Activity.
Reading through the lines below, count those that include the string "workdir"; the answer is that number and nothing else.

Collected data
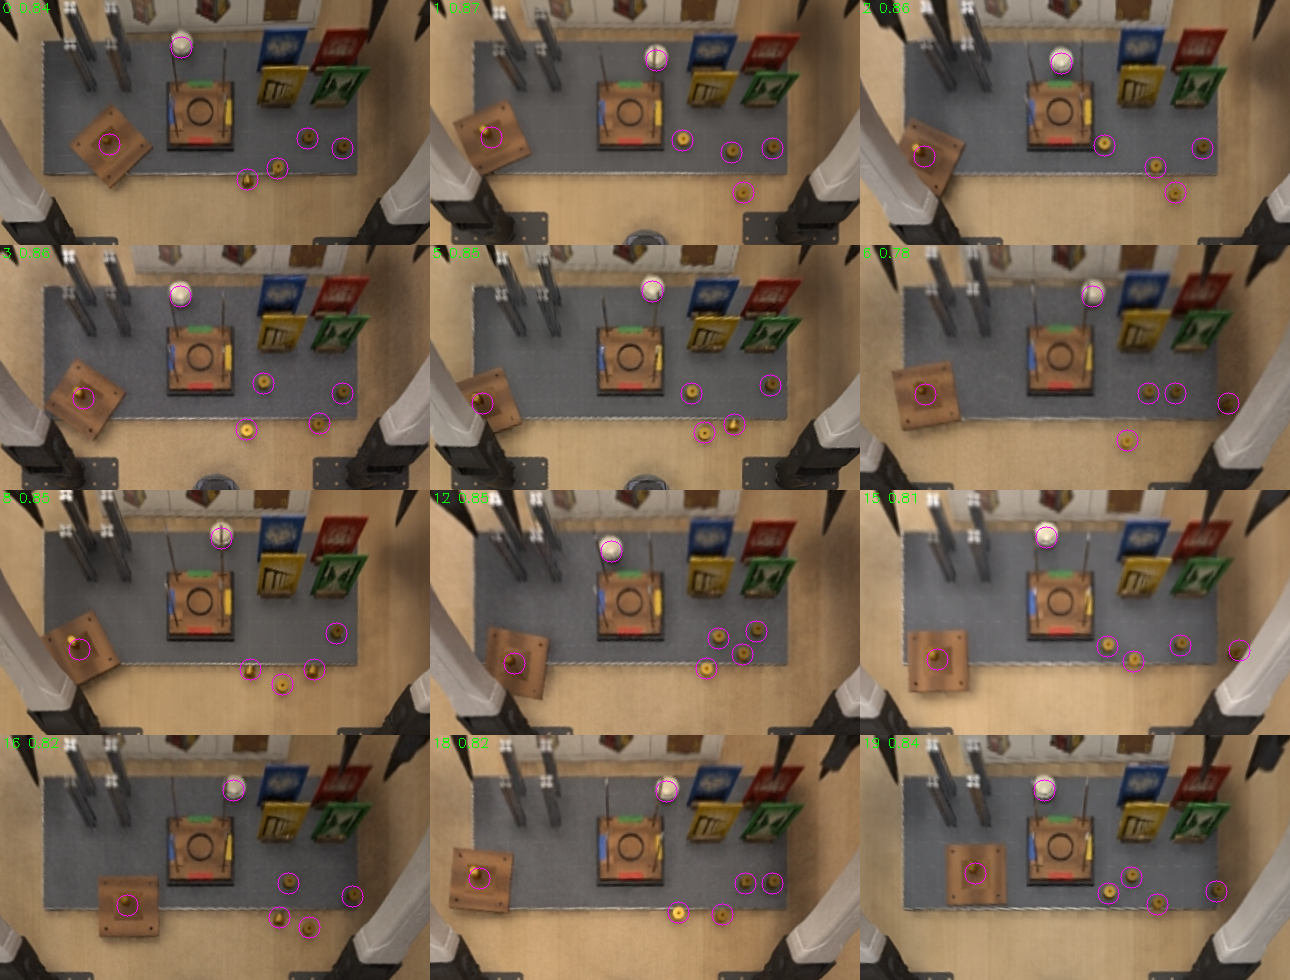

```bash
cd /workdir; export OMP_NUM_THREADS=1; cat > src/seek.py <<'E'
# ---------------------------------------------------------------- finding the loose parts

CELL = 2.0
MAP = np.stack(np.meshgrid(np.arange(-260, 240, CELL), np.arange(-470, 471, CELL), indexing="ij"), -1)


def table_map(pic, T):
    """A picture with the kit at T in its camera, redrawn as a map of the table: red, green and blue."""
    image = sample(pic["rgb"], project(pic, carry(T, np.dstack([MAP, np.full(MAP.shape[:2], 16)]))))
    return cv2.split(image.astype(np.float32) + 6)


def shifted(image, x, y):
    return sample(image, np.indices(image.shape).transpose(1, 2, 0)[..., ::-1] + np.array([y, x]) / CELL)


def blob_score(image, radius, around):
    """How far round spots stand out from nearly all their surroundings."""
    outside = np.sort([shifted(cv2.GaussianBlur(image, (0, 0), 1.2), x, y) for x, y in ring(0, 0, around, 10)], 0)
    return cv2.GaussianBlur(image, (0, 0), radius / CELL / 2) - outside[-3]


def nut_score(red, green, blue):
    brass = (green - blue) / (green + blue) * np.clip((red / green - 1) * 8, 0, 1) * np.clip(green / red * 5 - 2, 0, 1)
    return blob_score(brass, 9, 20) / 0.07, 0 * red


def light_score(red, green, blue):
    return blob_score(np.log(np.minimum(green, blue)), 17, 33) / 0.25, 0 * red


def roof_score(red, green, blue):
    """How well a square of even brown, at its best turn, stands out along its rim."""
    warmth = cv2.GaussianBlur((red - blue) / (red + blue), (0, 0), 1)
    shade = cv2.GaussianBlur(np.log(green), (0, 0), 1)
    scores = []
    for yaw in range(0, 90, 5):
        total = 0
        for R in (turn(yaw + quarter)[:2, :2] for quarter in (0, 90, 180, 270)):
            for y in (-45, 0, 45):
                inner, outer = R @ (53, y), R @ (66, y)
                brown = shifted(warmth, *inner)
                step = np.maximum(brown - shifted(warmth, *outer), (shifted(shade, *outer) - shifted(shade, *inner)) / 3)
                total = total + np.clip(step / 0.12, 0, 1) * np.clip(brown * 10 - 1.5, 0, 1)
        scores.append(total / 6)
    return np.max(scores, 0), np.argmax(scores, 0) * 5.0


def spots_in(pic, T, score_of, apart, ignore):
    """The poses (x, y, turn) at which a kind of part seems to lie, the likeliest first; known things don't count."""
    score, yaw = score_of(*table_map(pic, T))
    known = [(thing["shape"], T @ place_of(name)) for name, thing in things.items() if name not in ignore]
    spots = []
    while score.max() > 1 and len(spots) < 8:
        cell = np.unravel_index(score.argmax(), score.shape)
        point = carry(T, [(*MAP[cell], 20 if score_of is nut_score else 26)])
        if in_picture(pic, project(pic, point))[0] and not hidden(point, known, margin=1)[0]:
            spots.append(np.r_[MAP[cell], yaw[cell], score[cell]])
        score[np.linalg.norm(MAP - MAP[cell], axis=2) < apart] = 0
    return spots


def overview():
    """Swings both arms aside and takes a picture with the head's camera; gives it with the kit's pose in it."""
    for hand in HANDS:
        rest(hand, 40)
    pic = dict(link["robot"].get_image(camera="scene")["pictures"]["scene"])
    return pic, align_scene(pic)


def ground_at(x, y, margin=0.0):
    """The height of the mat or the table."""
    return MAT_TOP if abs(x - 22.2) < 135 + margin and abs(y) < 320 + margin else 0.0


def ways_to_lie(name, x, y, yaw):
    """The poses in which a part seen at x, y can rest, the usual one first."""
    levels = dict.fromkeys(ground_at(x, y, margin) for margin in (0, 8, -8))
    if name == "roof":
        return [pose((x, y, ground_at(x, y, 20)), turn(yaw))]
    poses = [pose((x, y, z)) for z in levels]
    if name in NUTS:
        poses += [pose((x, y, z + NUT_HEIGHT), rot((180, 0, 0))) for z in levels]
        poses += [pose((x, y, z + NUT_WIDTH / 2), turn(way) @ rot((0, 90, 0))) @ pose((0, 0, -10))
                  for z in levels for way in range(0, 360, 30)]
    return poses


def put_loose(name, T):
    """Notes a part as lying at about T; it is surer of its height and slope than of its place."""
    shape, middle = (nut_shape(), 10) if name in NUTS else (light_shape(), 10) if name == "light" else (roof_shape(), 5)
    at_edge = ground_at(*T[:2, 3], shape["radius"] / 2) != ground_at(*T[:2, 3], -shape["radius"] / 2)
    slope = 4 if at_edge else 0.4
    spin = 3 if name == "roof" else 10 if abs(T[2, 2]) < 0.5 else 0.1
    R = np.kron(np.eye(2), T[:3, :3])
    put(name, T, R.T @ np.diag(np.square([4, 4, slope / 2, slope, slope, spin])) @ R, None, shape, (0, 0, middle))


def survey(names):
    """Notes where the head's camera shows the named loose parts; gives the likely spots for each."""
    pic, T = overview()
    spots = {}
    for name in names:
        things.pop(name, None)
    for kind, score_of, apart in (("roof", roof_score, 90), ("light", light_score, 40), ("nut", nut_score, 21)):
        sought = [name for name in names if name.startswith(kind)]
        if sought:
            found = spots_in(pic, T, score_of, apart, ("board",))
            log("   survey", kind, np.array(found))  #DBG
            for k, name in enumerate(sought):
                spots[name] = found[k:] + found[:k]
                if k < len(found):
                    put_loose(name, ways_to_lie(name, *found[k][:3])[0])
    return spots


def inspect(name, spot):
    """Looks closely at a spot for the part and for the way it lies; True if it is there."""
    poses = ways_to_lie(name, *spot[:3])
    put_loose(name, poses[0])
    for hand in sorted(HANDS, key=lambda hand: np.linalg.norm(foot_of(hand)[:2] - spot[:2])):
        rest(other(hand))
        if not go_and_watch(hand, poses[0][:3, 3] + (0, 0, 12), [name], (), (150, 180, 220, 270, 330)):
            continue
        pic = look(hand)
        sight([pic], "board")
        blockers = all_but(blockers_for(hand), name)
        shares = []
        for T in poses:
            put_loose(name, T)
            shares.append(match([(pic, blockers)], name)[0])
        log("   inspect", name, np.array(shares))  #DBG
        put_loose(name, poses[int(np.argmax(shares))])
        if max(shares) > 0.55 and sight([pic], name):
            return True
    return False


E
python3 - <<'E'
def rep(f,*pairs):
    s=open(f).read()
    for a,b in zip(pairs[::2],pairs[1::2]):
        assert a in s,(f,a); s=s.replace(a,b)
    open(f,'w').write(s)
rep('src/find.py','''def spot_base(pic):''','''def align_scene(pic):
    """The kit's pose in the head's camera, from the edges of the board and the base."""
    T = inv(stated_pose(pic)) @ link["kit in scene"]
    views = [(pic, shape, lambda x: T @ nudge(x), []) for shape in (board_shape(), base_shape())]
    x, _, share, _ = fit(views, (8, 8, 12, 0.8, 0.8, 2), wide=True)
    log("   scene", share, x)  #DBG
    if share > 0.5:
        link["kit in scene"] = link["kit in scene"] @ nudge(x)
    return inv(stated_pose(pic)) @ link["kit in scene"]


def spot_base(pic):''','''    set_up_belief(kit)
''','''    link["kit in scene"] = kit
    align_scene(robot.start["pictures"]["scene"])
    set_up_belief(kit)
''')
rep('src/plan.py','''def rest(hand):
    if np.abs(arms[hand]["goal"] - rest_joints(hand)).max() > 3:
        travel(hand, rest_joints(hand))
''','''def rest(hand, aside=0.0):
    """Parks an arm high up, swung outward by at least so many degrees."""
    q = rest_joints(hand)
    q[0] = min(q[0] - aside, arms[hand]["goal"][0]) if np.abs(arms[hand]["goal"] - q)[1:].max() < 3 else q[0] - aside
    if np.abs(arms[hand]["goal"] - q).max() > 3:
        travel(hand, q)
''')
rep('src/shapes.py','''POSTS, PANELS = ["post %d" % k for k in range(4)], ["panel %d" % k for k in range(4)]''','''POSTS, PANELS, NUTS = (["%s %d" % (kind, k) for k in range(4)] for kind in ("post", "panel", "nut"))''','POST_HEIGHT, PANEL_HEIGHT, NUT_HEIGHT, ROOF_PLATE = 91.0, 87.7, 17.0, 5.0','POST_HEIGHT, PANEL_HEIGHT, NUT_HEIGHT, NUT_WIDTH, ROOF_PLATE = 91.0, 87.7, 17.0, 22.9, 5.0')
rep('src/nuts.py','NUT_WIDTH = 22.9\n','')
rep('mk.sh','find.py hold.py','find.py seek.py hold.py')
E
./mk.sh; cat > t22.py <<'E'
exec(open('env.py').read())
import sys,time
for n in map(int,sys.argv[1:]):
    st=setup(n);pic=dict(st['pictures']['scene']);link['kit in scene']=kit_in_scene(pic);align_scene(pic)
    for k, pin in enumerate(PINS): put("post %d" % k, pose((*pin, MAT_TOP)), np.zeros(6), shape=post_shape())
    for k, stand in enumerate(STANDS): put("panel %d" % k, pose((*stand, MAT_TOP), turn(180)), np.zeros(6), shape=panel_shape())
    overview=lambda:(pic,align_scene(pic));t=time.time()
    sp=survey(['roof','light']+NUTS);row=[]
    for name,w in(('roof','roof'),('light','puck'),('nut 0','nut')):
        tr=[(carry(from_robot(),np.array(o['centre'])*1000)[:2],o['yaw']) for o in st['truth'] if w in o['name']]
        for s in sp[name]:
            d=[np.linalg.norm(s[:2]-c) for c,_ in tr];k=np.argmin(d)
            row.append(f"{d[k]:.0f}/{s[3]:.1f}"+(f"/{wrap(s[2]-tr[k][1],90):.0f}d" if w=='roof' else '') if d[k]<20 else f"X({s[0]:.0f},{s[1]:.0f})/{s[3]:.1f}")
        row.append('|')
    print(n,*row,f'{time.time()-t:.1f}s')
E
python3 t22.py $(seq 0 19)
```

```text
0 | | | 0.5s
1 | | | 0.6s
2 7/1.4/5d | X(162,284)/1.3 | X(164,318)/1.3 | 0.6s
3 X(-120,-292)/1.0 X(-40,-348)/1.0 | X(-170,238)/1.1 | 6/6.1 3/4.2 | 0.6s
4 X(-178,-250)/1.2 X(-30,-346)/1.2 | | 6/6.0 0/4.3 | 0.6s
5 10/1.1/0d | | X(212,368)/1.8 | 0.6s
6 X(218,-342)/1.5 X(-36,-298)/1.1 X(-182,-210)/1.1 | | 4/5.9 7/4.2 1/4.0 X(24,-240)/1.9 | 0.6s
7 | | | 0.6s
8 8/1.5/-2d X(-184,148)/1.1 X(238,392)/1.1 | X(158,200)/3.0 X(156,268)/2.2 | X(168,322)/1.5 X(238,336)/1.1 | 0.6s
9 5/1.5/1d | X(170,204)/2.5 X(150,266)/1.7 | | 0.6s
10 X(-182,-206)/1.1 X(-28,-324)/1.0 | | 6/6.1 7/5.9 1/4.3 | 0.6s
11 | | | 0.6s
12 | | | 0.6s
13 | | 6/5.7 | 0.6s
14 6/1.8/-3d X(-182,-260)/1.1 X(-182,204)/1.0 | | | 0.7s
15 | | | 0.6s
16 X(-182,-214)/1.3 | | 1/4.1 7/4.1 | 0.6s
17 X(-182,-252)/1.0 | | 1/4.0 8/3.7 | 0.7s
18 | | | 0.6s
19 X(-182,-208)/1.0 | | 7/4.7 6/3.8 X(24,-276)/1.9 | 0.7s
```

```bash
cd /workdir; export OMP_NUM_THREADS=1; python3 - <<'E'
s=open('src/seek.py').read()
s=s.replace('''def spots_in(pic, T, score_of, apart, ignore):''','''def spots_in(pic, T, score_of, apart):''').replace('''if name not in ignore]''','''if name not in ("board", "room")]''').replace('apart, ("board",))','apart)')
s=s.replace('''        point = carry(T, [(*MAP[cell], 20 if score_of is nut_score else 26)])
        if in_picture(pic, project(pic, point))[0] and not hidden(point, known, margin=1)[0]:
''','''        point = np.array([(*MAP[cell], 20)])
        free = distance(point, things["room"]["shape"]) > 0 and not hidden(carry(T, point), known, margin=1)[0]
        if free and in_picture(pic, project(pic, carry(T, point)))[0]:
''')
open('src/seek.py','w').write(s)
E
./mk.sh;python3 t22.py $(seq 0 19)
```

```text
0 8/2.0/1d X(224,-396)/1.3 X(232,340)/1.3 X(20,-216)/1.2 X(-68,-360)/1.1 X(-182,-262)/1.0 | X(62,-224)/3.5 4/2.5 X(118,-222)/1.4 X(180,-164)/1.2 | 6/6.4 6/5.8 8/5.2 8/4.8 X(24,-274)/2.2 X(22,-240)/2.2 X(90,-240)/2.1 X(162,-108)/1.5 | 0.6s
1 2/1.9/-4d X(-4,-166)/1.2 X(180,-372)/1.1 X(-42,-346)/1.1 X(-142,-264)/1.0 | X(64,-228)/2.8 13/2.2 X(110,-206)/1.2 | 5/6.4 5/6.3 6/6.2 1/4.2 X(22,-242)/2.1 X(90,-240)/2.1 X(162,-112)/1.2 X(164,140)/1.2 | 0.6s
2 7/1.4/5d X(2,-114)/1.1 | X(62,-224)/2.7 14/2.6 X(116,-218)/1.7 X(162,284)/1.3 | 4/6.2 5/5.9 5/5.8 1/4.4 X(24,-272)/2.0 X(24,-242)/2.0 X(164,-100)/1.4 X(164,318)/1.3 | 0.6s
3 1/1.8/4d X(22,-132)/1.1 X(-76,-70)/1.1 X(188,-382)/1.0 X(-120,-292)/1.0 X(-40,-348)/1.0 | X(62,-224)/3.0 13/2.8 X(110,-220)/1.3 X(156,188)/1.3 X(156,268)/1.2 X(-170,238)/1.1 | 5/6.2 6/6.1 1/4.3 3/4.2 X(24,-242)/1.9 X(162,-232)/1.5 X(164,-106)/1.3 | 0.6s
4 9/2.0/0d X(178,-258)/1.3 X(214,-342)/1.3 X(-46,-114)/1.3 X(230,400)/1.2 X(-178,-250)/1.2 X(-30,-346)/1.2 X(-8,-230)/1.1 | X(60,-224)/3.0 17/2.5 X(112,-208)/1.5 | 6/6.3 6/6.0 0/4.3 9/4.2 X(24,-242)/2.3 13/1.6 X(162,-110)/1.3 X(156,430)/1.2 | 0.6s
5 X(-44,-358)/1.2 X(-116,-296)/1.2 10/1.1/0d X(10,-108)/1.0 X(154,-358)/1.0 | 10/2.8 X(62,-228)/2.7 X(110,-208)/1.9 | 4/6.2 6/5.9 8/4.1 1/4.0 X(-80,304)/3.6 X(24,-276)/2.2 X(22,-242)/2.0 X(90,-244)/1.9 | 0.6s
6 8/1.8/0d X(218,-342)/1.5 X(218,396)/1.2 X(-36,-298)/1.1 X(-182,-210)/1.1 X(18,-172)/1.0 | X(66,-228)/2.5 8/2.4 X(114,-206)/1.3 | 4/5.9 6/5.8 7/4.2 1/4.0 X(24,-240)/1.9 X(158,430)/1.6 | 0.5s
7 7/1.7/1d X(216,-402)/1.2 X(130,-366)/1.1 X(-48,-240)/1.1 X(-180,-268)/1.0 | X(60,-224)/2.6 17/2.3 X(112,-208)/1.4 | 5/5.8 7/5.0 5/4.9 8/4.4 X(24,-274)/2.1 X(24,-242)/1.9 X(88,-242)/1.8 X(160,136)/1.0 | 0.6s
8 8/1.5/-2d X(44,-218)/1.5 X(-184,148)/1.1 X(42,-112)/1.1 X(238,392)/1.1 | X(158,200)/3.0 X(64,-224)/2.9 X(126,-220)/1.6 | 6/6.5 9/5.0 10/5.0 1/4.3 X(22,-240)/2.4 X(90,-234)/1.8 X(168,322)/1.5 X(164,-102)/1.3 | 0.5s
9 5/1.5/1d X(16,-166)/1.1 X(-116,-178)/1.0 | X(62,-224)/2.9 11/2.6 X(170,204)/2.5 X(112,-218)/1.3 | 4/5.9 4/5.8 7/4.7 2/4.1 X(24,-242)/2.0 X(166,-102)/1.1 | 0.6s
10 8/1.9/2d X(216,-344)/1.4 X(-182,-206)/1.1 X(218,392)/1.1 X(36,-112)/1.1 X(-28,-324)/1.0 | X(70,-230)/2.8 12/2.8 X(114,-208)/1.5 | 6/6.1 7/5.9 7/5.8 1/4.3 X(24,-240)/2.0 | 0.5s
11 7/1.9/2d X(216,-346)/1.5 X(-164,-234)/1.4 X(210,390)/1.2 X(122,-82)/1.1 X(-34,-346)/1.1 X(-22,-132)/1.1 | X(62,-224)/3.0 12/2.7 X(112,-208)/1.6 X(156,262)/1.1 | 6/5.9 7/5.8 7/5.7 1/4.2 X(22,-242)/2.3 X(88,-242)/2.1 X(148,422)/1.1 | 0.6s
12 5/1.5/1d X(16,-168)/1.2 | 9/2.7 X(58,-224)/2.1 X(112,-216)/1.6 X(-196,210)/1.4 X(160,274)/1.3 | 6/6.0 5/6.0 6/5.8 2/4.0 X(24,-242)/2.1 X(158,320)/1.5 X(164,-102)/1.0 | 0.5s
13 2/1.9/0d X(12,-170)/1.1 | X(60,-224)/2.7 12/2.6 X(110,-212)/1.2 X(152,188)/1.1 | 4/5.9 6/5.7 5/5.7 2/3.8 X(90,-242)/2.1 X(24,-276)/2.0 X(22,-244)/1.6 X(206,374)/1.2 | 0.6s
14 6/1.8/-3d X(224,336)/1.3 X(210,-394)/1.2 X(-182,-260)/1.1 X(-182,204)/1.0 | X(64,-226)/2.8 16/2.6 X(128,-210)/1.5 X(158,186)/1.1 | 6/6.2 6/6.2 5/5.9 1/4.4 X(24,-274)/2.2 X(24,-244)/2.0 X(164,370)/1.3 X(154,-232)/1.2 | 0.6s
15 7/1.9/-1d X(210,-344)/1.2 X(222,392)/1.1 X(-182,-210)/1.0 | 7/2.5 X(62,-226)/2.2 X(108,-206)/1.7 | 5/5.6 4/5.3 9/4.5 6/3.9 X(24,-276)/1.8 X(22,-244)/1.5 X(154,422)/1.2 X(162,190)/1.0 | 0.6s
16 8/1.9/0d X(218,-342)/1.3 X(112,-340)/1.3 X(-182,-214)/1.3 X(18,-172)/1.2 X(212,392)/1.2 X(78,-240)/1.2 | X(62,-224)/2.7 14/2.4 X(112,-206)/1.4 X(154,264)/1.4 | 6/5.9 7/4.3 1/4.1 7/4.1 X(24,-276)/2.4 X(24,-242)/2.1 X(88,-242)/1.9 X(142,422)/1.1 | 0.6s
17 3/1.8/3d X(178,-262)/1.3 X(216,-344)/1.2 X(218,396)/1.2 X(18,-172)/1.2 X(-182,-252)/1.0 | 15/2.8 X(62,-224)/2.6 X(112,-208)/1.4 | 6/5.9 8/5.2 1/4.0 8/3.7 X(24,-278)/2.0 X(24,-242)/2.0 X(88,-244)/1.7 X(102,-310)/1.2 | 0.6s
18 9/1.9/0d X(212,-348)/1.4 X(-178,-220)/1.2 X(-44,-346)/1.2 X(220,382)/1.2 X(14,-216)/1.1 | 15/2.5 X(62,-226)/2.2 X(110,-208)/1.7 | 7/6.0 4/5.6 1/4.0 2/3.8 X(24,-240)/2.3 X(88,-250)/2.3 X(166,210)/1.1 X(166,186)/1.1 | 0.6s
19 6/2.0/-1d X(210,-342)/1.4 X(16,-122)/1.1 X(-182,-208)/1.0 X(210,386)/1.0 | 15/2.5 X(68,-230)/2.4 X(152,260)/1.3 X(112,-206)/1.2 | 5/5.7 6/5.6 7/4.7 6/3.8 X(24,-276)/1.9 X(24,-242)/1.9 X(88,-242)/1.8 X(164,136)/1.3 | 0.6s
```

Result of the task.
2